In the document, the American Society of Nuclear Cardiology and the Society of Nuclear Medicine and Molecular Imaging stated that myocardial perfusion PET should be the first-line test for all patients who meet appropriate criteria for a stress-imaging test, cannot complete a diagnostic level of exercise and require pharmacologic stress.
According to the statement’s authors, myocardial perfusion PET has high diagnostic accuracy, strong prognostic power, a low amount of radiation, quantification of myocardial blood flow, short acquisition protocols and consistent high-quality images.
Timothy M. Bateman
They also wrote that myocardial perfusion PET should be the recommended test under the following conditions: when previous stress imaging is equivocal, of poor quality or inconclusive; in high-risk patients in whom diagnostic errors translate into significant clinical implications; in patients whose body characteristics could affect image quality; and for younger patients who could benefit from reduction of lifetime radiation exposure.

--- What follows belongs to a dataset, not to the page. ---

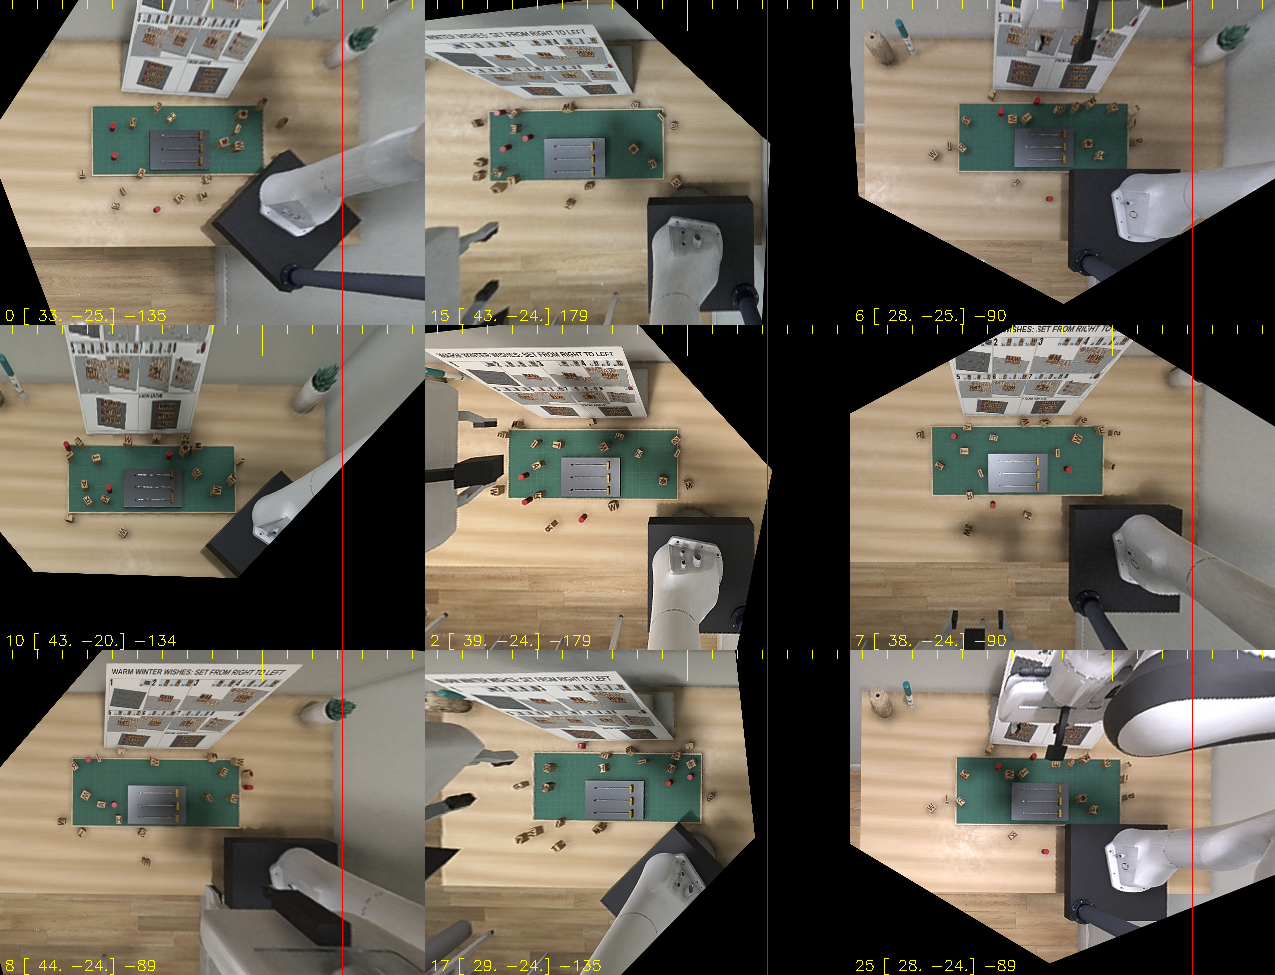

According to the statement, myocardial perfusion PET exposes patients to radiation levels lower than some other radiation-based imaging modalities and well below those linked to long-term adverse effects.
“Among available noninvasive cardiac imaging options, the [two societies] have noted significant underutilization of myocardial perfusion PET relative to its demonstrated advantages for patients being assessed for suspected clinically important CAD, and to its current wide availability in the United States,” Timothy M. Bateman, MD, clinical professor of medicine, University of Missouri–Kansas City School of Medicine, Kansas City, Missouri, and colleagues wrote in the statement. – by James Clark
Disclosure: Bateman reports receiving research grants from Astellas and GE Healthcare; receiving royalties from ExSPECT II Attenuation Correction and Imagen Pro/MD/Q/3D; serving on an advisory board for Lantheus; and being a salaried employee or owner of CVIT. Please see the full statement for a list of the other authors’ relevant financial disclosures.